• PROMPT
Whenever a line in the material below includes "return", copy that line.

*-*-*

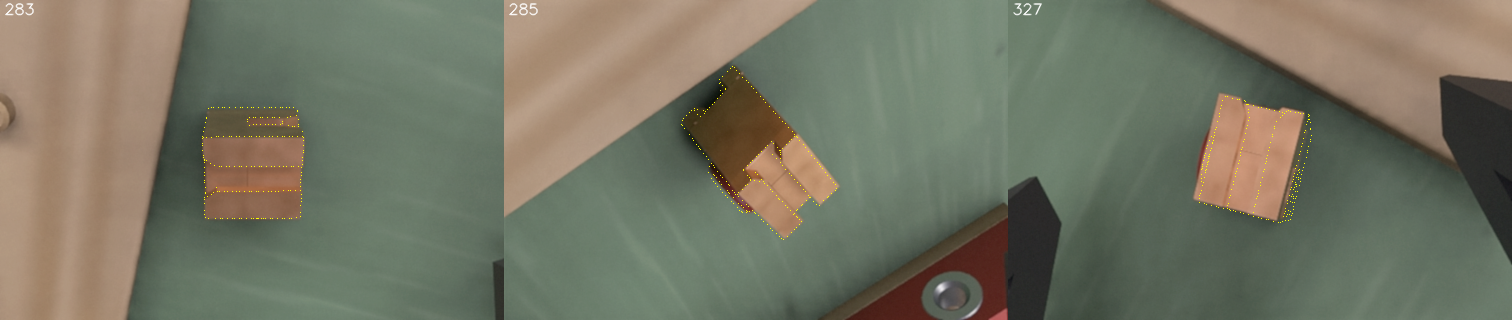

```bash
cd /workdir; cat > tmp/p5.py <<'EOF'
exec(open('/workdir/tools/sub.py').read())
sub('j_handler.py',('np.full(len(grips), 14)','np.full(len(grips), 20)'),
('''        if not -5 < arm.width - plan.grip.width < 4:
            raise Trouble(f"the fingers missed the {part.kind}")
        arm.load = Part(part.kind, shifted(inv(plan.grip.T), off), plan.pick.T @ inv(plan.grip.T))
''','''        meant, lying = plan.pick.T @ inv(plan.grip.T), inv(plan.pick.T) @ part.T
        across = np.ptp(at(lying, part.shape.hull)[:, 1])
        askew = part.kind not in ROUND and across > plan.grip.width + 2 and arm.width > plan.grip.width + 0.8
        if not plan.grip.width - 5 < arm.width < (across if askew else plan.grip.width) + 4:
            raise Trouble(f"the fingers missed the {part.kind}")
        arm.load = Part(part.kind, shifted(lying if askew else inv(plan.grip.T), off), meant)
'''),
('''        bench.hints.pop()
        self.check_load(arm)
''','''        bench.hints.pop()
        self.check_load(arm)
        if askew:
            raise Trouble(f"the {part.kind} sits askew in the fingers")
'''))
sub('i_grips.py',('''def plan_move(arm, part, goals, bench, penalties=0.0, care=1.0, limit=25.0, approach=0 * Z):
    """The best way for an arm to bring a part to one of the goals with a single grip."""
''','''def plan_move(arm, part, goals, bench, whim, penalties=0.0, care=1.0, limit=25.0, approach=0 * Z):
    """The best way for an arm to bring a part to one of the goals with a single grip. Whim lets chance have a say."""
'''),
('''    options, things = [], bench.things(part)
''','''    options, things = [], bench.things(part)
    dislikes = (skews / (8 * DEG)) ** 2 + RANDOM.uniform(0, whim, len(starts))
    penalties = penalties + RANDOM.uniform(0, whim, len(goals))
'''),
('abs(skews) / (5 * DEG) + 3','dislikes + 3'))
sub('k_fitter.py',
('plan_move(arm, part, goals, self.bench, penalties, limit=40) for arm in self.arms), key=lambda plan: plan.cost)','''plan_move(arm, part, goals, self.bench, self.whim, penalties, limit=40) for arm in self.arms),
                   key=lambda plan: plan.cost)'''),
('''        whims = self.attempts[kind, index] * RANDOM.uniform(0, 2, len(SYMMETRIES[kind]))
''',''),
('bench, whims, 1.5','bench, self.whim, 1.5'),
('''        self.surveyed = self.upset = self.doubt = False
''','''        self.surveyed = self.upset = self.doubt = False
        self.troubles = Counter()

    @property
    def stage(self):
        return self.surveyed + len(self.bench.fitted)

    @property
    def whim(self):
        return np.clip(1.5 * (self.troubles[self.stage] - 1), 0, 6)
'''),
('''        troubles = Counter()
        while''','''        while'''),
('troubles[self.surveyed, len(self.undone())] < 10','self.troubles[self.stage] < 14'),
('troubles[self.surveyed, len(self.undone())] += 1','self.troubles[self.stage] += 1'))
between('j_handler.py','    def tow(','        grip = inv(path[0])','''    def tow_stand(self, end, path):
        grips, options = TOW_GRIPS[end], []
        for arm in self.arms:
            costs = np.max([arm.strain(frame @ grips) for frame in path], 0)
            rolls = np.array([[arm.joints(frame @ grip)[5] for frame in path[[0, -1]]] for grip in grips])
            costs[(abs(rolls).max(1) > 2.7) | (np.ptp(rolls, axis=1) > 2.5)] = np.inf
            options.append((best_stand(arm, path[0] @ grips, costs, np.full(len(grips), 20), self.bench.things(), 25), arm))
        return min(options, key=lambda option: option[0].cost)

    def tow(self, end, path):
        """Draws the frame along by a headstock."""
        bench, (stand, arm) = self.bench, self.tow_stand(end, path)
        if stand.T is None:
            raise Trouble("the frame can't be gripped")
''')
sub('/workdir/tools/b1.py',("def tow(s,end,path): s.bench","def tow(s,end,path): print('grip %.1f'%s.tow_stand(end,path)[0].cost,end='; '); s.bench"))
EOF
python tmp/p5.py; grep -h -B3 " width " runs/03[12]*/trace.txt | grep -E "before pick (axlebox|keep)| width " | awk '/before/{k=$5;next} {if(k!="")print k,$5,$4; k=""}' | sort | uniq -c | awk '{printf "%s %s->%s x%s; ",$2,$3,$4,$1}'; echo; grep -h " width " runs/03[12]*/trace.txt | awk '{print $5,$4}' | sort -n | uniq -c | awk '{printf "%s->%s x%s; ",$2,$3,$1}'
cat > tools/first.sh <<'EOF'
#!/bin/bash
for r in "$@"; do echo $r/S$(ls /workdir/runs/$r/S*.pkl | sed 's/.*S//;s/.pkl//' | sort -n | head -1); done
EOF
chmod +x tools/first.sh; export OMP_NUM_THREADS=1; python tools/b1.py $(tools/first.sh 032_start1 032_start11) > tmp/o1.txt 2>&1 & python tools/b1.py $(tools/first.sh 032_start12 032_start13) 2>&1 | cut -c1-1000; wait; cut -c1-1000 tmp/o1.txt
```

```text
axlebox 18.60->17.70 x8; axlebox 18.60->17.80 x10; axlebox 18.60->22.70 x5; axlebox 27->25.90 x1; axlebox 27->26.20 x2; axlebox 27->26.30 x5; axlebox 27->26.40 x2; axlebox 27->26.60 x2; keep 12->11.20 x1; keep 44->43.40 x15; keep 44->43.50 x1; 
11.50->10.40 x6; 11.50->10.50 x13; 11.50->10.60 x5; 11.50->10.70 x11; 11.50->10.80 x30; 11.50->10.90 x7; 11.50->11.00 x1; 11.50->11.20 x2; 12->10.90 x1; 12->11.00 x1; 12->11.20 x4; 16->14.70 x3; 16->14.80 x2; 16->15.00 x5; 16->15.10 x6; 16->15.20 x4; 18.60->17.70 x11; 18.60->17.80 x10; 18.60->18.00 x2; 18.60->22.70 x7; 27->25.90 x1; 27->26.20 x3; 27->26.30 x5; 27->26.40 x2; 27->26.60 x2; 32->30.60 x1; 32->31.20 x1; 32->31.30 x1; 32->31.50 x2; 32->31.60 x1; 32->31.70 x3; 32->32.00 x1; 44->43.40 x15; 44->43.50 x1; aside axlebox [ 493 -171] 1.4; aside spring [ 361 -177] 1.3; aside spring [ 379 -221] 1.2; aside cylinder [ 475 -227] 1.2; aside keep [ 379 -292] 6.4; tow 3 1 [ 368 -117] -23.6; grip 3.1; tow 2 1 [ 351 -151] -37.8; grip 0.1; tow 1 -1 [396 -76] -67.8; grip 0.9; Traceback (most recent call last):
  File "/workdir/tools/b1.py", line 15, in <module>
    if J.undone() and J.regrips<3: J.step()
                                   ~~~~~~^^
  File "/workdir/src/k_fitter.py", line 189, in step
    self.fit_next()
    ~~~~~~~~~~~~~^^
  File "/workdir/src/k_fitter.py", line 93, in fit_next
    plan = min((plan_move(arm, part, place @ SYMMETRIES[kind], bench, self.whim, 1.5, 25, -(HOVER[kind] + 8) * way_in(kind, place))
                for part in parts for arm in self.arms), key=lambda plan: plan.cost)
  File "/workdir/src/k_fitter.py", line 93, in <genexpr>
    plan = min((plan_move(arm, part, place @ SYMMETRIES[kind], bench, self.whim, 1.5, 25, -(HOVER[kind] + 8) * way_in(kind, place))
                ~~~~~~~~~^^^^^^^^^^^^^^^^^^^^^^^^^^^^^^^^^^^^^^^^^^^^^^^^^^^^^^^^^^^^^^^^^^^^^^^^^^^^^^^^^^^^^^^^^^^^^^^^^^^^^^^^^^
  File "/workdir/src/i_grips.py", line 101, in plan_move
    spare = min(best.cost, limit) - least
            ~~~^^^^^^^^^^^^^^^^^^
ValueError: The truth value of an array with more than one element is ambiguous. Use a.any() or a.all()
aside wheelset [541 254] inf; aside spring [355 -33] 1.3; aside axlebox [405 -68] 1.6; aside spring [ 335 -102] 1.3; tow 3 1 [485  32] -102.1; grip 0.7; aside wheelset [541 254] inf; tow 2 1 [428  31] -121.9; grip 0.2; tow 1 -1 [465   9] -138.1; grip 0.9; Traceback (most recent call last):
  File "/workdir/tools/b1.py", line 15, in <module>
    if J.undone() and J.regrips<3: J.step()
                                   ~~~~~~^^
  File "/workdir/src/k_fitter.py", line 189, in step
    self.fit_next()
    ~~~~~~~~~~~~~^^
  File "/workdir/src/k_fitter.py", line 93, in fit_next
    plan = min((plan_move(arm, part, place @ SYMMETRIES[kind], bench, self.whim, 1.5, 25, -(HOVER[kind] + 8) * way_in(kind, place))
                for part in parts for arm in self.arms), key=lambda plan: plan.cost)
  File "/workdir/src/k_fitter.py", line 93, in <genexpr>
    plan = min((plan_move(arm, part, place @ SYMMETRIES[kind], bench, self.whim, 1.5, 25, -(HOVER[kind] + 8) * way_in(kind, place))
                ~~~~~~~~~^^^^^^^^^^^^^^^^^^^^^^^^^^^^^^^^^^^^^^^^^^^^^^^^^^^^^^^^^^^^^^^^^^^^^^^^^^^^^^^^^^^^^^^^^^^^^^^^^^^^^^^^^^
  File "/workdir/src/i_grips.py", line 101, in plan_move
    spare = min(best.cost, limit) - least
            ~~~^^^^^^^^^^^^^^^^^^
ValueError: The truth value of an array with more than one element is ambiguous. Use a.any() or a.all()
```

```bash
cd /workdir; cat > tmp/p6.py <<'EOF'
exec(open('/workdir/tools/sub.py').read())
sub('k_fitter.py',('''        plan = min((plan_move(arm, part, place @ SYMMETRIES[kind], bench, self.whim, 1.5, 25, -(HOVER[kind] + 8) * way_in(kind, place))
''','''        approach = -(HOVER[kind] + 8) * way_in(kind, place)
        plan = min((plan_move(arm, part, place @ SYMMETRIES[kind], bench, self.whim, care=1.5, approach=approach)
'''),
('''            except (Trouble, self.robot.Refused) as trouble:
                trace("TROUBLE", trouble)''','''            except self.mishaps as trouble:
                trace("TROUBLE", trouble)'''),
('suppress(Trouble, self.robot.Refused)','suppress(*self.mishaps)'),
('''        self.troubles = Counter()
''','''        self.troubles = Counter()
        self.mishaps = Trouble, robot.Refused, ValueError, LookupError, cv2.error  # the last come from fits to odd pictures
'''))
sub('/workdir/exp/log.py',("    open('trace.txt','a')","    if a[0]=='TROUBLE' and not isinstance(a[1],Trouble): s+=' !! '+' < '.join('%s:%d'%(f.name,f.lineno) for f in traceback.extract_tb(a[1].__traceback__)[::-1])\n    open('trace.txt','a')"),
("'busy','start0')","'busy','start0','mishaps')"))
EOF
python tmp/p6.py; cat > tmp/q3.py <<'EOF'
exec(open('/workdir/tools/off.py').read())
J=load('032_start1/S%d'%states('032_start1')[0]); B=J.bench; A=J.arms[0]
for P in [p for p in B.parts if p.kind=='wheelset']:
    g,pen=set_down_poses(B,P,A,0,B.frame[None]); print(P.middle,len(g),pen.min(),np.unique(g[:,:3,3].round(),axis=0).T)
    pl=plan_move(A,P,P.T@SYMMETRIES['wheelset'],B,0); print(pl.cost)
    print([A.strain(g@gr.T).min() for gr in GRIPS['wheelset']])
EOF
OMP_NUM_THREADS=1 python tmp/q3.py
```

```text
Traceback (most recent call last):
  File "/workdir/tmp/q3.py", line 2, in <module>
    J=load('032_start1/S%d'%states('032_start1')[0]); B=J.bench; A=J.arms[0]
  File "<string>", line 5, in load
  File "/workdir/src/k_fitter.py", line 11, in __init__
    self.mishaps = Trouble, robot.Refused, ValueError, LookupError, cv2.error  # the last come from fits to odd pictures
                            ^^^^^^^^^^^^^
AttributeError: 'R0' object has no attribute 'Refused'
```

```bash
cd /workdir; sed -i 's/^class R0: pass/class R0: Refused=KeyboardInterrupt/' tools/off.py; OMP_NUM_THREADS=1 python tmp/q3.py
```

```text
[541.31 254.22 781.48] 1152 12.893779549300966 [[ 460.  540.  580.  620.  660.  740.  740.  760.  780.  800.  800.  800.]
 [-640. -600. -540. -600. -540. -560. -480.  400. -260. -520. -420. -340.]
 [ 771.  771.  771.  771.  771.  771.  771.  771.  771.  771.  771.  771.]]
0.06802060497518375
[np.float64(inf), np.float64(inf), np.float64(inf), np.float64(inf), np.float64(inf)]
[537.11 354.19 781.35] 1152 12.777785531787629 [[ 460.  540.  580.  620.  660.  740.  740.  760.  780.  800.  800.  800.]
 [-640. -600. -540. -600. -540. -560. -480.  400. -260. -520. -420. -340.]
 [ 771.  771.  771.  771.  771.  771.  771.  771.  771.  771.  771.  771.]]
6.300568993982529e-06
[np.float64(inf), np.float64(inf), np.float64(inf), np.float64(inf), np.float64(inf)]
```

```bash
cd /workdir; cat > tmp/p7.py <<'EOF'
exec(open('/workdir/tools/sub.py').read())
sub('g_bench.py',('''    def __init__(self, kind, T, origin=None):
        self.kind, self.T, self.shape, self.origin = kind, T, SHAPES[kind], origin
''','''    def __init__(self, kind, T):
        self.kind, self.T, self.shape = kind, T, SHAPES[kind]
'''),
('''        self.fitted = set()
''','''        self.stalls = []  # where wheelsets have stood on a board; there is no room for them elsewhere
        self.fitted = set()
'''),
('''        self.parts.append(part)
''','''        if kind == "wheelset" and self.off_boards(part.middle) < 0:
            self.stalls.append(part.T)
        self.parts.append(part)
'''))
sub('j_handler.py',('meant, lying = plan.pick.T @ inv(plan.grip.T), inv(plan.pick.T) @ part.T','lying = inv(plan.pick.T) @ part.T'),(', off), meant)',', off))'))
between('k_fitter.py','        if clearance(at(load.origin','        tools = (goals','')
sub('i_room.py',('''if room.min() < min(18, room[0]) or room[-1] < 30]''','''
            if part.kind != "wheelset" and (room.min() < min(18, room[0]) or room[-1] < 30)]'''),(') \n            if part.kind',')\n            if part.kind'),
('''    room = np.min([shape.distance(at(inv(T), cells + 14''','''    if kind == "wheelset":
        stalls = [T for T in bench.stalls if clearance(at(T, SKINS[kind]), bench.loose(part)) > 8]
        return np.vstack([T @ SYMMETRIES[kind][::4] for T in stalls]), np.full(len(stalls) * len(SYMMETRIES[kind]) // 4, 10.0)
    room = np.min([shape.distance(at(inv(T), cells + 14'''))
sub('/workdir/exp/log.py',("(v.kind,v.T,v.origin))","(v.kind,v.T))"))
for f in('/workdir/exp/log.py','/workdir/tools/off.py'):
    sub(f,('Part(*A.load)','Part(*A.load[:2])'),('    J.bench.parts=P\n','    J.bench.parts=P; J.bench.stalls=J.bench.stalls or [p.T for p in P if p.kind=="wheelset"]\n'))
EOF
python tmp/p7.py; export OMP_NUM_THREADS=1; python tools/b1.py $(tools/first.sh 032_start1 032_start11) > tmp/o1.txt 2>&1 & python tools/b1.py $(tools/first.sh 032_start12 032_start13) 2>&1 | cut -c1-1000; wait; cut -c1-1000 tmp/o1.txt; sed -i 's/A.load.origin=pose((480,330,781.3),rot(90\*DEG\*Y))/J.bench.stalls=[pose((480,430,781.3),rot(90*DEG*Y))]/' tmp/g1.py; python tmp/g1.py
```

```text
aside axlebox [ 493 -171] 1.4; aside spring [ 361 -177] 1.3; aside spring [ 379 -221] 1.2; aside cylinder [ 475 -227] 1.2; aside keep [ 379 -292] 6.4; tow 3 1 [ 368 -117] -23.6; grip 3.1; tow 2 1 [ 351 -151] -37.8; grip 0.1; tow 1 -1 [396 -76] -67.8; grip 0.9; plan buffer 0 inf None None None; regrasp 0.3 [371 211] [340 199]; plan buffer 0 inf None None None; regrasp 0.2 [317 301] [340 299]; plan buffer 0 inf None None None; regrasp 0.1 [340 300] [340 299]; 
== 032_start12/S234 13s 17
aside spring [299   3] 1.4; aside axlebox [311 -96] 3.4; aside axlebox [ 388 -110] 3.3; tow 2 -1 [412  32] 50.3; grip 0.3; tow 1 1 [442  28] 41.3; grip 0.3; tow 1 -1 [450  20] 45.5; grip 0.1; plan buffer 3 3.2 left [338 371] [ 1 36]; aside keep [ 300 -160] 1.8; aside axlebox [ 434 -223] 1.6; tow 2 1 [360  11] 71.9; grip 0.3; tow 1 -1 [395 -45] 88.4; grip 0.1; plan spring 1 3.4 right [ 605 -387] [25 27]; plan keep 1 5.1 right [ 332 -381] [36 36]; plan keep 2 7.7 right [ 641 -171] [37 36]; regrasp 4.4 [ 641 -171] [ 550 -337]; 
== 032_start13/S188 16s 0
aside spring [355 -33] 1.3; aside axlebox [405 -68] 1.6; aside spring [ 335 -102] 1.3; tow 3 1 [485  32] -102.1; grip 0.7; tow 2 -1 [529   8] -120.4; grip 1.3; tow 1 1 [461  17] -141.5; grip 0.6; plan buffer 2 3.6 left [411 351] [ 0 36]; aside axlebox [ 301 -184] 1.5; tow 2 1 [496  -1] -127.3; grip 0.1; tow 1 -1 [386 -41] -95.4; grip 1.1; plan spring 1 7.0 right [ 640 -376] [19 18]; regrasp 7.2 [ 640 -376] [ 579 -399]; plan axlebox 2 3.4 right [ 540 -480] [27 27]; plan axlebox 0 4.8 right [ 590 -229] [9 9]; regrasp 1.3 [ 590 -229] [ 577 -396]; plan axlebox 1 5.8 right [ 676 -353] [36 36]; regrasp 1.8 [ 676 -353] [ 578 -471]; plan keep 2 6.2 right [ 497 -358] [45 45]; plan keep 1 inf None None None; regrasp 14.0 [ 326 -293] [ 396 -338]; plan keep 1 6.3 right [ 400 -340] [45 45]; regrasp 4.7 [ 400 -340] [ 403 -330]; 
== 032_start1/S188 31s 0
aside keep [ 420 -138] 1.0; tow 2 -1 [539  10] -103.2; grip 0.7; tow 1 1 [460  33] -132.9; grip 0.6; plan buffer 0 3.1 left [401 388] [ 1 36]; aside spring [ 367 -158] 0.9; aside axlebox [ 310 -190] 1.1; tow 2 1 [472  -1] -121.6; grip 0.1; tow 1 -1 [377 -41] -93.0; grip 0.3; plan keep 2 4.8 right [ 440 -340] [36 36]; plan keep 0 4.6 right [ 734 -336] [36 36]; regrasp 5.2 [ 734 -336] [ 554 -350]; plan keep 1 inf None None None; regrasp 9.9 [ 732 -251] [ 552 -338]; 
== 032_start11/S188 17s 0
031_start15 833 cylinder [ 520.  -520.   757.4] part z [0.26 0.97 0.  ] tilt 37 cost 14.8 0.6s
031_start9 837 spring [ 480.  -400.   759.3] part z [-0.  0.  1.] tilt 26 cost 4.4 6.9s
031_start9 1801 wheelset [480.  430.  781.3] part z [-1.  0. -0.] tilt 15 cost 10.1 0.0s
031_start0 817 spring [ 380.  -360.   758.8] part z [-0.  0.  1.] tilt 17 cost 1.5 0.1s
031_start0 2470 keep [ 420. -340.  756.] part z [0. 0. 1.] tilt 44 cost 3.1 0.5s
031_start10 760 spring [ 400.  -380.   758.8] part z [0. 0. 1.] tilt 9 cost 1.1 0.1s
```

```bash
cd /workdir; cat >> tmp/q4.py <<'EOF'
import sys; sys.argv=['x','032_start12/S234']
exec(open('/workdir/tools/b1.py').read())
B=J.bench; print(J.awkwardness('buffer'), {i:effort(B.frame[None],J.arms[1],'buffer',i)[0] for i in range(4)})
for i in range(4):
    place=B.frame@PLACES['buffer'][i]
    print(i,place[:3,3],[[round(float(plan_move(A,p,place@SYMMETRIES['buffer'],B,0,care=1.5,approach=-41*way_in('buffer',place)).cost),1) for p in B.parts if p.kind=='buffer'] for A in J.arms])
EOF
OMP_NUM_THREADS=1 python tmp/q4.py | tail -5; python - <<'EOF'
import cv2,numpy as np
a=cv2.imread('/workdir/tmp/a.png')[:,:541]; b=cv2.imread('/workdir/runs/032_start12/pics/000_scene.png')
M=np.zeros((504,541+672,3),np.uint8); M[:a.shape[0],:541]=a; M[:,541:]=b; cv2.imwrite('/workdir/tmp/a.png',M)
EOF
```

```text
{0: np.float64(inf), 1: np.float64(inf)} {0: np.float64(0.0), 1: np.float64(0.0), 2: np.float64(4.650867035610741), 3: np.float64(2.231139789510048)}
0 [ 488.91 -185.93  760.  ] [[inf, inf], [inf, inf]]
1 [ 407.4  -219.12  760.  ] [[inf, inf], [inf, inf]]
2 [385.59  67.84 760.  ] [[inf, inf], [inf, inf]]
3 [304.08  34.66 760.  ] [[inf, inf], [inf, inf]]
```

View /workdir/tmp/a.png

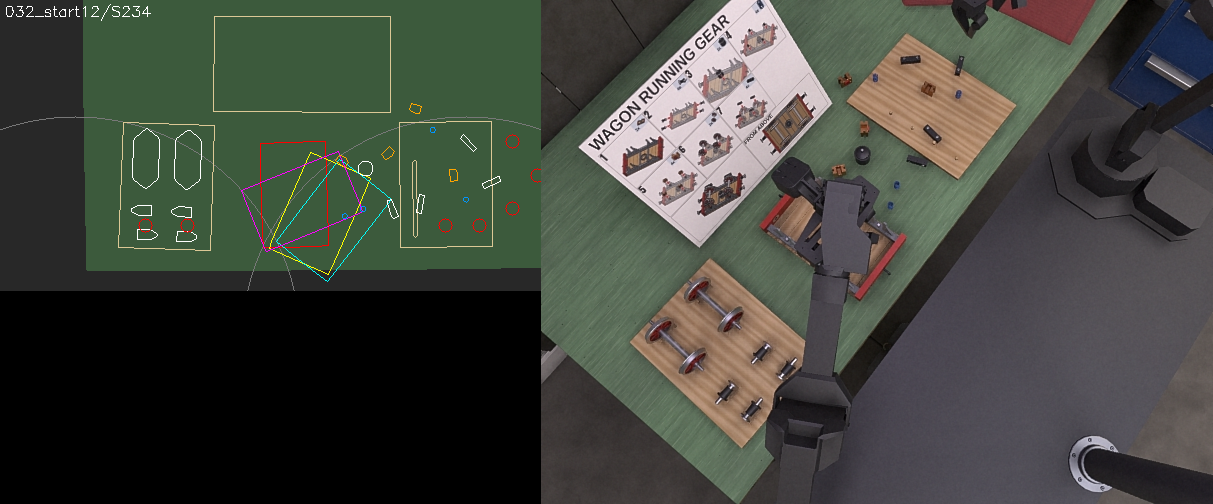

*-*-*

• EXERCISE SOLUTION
        return self.surveyed + len(self.bench.fitted)
        return np.clip(1.5 * (self.troubles[self.stage] - 1), 0, 6)
        return min(options, key=lambda option: option[0].cost)
        return np.vstack([T @ SYMMETRIES[kind][::4] for T in stalls]), np.full(len(stalls) * len(SYMMETRIES[kind]) // 4, 10.0)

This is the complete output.